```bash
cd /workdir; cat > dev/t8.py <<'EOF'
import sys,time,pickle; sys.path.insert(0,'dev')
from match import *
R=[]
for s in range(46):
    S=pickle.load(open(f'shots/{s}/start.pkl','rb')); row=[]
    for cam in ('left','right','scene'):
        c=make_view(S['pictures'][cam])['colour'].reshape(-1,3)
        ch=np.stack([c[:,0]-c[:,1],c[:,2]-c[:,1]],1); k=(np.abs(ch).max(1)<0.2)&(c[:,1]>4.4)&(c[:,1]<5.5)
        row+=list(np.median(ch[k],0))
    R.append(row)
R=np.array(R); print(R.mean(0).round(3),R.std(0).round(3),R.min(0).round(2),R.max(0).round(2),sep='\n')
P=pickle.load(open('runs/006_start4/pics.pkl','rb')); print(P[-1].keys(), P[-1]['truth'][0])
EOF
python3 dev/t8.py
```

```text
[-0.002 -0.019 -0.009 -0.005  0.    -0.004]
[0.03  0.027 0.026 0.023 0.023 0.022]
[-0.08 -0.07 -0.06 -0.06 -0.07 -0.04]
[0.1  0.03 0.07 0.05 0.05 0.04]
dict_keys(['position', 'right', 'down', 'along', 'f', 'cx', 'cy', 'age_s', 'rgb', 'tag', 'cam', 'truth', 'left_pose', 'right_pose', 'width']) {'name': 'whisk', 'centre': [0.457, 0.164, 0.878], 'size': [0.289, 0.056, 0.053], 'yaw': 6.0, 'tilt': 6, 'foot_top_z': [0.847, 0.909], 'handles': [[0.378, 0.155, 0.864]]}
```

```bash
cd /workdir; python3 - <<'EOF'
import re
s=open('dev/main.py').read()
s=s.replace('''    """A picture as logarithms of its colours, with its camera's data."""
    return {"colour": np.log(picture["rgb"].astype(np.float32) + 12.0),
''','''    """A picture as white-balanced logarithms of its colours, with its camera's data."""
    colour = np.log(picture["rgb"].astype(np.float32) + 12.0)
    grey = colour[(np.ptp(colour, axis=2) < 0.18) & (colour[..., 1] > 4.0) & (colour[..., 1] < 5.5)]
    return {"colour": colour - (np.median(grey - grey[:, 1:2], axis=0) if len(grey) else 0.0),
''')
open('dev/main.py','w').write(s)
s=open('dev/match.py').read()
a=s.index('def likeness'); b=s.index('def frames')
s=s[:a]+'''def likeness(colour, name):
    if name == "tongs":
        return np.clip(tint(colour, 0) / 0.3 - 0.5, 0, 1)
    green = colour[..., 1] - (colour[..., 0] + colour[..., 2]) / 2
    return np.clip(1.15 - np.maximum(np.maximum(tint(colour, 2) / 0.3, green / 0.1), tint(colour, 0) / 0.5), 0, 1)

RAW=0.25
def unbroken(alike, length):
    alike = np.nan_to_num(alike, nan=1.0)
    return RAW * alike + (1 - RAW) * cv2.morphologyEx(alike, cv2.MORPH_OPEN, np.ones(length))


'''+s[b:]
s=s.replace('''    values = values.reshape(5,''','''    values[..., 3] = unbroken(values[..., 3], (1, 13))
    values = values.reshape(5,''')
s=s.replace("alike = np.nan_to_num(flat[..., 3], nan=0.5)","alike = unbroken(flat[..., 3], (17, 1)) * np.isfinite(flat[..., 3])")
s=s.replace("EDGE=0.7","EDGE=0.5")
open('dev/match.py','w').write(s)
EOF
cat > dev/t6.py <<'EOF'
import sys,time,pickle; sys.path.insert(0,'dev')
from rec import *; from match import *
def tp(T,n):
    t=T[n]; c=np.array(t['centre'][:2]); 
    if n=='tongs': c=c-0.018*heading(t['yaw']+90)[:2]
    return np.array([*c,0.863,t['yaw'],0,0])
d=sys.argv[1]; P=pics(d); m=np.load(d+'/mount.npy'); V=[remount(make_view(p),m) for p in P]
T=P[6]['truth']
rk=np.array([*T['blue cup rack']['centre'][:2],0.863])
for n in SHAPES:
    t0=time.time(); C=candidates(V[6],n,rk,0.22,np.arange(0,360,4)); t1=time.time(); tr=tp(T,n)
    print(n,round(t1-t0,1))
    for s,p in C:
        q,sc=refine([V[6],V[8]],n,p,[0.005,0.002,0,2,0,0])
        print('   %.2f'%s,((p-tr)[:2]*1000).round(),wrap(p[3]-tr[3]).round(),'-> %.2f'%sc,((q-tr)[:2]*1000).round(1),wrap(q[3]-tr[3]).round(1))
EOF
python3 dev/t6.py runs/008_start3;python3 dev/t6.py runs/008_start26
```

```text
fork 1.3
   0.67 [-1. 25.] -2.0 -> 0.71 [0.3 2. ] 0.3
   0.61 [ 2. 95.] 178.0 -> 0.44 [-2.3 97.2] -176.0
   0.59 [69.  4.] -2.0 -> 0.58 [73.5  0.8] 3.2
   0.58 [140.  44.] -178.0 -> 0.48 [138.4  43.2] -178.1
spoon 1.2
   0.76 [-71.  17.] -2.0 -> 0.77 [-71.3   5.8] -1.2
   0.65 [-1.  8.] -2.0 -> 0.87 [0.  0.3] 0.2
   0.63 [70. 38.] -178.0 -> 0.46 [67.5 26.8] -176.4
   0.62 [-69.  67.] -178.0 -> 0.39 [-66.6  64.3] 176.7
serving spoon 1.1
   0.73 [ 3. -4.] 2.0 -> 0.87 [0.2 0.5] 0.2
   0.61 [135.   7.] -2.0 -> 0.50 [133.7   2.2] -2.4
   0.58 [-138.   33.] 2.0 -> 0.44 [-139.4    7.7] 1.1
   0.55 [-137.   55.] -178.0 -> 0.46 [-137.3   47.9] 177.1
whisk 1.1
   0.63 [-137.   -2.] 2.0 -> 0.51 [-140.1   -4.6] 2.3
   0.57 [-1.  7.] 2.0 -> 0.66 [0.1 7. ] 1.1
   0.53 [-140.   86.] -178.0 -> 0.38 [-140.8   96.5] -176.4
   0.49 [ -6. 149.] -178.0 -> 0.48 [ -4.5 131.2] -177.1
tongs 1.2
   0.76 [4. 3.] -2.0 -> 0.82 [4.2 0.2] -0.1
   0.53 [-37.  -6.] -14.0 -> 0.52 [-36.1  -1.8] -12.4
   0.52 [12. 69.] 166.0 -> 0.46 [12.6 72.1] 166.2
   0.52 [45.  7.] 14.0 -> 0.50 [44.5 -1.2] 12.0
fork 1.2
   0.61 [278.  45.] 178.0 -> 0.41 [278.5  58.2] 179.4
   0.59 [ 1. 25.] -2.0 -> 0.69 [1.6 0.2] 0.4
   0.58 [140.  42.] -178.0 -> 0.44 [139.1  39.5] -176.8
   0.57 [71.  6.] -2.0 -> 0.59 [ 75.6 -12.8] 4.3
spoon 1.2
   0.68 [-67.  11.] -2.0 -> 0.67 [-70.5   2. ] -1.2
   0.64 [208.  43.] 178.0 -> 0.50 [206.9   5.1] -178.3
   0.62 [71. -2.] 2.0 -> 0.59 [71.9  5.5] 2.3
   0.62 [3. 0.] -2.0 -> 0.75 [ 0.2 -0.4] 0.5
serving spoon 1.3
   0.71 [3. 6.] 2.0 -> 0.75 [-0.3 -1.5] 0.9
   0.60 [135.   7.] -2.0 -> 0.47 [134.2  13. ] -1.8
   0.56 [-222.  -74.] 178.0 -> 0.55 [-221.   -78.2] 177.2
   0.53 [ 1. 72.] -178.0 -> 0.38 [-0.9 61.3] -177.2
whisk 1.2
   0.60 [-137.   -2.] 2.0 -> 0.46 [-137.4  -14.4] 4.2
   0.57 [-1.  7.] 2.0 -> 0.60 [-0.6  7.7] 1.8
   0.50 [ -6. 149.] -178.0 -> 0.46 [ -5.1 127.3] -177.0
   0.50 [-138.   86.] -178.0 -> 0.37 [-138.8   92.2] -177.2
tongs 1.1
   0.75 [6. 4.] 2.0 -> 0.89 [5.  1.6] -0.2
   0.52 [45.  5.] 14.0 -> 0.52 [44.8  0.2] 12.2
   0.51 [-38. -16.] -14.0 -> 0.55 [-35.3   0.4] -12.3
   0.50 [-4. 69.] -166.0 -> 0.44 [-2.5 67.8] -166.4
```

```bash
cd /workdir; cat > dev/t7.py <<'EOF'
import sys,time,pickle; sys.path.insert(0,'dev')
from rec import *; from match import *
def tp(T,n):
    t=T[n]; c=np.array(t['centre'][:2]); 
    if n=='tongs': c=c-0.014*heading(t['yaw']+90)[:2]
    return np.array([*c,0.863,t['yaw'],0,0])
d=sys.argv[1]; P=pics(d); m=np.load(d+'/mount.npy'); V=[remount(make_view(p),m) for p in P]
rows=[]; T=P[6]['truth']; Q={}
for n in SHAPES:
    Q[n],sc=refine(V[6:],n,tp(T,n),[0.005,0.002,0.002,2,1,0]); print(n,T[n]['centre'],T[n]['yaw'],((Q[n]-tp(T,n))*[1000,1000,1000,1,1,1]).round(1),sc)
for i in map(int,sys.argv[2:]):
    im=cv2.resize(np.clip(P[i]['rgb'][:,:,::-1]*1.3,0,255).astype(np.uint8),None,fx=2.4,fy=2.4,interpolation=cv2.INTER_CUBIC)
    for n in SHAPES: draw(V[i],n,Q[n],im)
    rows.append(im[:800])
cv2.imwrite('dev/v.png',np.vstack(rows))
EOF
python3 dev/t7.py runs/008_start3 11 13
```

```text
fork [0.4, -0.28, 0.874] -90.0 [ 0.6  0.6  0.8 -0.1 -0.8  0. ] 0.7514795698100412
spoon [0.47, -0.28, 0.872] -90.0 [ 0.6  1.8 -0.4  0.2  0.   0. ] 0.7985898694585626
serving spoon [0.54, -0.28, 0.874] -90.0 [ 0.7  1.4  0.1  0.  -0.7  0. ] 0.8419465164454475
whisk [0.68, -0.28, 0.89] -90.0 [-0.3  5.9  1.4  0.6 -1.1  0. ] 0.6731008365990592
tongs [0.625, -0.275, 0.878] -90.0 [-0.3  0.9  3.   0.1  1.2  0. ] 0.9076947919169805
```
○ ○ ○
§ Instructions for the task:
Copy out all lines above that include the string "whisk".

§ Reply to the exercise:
dict_keys(['position', 'right', 'down', 'along', 'f', 'cx', 'cy', 'age_s', 'rgb', 'tag', 'cam', 'truth', 'left_pose', 'right_pose', 'width']) {'name': 'whisk', 'centre': [0.457, 0.164, 0.878], 'size': [0.289, 0.056, 0.053], 'yaw': 6.0, 'tilt': 6, 'foot_top_z': [0.847, 0.909], 'handles': [[0.378, 0.155, 0.864]]}
whisk 1.1
whisk 1.2
whisk [0.68, -0.28, 0.89] -90.0 [-0.3  5.9  1.4  0.6 -1.1  0. ] 0.6731008365990592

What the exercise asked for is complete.